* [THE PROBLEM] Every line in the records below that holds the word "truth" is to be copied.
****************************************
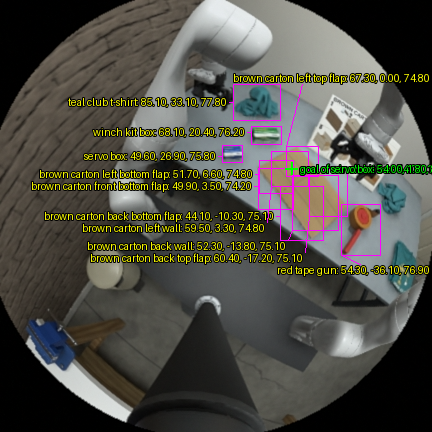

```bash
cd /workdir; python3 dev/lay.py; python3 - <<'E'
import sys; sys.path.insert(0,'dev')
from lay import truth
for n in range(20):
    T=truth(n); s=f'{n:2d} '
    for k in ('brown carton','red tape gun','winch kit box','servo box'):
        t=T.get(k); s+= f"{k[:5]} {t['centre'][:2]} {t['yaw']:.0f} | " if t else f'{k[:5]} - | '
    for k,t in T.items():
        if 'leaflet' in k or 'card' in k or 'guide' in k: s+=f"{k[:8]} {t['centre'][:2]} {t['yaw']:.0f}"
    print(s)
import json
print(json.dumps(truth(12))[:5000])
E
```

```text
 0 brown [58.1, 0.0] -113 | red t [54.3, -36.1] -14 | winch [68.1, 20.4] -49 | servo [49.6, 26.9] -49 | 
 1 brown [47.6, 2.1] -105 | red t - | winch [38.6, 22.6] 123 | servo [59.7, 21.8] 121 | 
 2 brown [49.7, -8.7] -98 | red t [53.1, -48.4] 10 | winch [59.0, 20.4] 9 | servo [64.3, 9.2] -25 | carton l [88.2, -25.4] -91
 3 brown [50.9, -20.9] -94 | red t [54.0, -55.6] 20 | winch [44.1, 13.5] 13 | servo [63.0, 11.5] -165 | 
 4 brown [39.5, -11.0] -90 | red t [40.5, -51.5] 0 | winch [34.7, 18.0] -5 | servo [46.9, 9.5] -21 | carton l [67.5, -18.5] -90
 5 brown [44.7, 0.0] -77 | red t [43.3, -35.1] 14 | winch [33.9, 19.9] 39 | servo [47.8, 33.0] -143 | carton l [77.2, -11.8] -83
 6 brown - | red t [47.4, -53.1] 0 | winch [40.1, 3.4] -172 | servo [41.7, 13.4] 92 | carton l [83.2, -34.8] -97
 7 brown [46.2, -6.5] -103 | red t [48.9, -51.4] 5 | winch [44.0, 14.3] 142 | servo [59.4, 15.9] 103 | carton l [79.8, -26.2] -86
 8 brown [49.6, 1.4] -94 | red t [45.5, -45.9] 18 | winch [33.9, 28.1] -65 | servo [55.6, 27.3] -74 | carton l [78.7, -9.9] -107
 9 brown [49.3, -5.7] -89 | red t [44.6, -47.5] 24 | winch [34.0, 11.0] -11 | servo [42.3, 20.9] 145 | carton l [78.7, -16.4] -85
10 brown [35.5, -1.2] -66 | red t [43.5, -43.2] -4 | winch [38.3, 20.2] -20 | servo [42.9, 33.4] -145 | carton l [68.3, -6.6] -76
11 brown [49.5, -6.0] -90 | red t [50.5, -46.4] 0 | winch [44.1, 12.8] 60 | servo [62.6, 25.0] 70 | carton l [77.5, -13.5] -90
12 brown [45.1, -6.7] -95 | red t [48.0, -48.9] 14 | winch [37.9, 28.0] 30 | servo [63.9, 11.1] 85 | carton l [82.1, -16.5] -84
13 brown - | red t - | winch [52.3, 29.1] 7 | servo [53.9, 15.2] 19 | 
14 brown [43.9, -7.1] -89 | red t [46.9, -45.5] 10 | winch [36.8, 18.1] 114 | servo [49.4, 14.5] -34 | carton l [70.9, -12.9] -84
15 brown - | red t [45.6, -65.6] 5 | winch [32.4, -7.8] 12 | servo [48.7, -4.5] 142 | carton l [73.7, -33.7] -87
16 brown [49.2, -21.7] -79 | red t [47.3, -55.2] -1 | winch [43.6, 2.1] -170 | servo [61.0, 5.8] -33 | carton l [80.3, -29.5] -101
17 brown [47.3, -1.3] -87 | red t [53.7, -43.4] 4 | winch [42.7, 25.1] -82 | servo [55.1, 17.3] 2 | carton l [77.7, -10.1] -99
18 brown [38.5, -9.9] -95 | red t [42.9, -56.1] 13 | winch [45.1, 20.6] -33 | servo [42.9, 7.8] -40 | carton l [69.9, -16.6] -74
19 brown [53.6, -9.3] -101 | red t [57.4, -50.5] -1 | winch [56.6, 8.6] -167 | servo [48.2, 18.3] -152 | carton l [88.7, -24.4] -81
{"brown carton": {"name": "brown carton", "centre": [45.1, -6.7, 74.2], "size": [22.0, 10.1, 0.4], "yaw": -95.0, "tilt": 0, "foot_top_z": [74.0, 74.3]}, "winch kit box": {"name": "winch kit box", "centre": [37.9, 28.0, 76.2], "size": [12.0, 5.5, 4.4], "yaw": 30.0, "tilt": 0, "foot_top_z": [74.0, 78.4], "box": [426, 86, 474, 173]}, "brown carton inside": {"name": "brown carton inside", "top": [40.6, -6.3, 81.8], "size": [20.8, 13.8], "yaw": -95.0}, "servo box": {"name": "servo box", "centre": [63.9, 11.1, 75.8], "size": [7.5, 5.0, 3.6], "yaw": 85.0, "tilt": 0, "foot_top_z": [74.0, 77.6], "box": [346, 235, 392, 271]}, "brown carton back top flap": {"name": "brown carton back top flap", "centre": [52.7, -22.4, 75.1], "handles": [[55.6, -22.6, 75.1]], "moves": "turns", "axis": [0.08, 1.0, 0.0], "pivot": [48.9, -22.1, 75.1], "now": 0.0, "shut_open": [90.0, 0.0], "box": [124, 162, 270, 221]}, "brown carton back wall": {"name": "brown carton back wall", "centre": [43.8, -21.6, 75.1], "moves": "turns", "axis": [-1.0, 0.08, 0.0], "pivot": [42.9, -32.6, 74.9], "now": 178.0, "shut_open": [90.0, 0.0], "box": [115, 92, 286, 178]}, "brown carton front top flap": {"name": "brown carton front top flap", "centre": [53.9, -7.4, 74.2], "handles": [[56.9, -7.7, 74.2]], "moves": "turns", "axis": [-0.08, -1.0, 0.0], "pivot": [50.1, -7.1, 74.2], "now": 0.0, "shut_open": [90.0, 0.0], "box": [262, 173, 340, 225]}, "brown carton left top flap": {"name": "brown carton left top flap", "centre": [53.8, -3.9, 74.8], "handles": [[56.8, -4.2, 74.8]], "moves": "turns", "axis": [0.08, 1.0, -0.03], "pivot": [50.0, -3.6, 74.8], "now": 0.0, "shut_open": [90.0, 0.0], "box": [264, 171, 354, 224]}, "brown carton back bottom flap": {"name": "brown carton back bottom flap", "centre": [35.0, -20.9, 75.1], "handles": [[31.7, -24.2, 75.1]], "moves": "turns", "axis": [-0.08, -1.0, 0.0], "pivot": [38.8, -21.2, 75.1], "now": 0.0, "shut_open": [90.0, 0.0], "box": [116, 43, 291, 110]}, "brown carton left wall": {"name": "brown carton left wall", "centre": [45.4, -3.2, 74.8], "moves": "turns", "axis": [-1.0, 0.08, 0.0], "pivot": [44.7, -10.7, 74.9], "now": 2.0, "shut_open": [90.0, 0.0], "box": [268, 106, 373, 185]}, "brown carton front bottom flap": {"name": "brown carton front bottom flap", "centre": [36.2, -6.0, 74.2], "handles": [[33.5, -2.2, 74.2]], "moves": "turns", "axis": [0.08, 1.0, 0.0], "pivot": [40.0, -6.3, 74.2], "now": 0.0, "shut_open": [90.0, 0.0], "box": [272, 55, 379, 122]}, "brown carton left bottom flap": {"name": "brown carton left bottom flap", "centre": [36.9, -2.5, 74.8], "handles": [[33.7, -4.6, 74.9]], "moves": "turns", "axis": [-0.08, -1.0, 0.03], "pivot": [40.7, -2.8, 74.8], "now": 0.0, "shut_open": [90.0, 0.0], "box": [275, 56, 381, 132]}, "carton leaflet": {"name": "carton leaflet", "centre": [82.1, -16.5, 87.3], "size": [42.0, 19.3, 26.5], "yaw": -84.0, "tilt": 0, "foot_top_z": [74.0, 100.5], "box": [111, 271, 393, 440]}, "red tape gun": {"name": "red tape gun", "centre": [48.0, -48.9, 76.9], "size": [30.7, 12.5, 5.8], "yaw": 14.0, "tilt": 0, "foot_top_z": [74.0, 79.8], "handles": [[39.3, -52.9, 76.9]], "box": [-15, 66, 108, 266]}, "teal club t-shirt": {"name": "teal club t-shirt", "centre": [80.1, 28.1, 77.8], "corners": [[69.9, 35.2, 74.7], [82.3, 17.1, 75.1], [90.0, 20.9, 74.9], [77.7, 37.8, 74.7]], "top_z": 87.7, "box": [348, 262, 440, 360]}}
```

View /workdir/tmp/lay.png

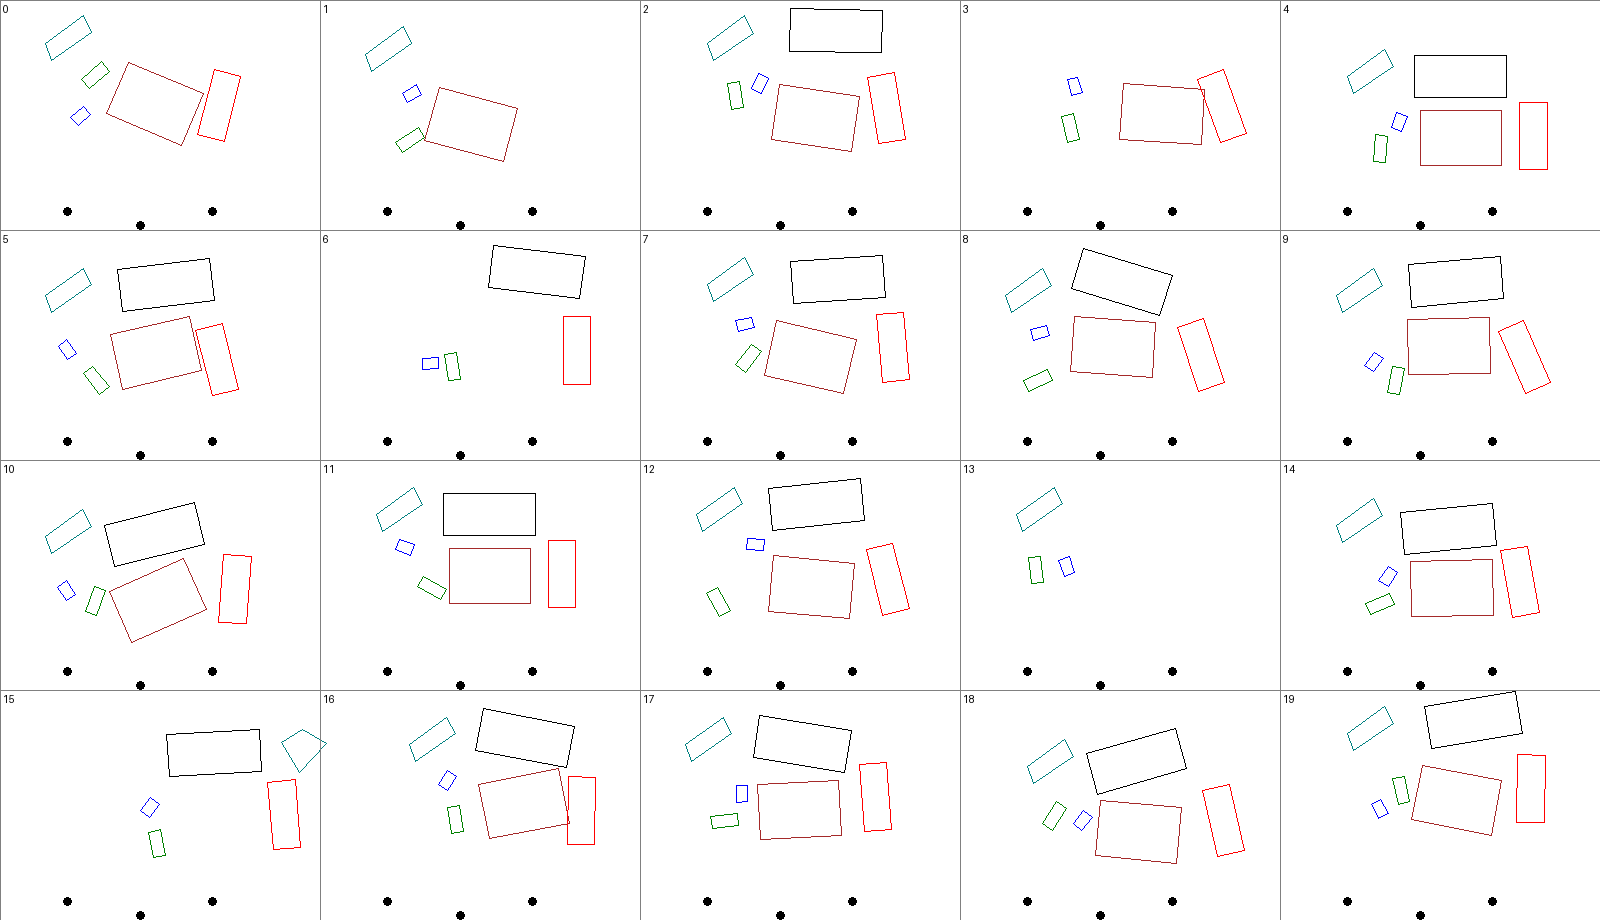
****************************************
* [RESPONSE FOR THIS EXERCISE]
from lay import truth
    T=truth(n); s=f'{n:2d} '
print(json.dumps(truth(12))[:5000])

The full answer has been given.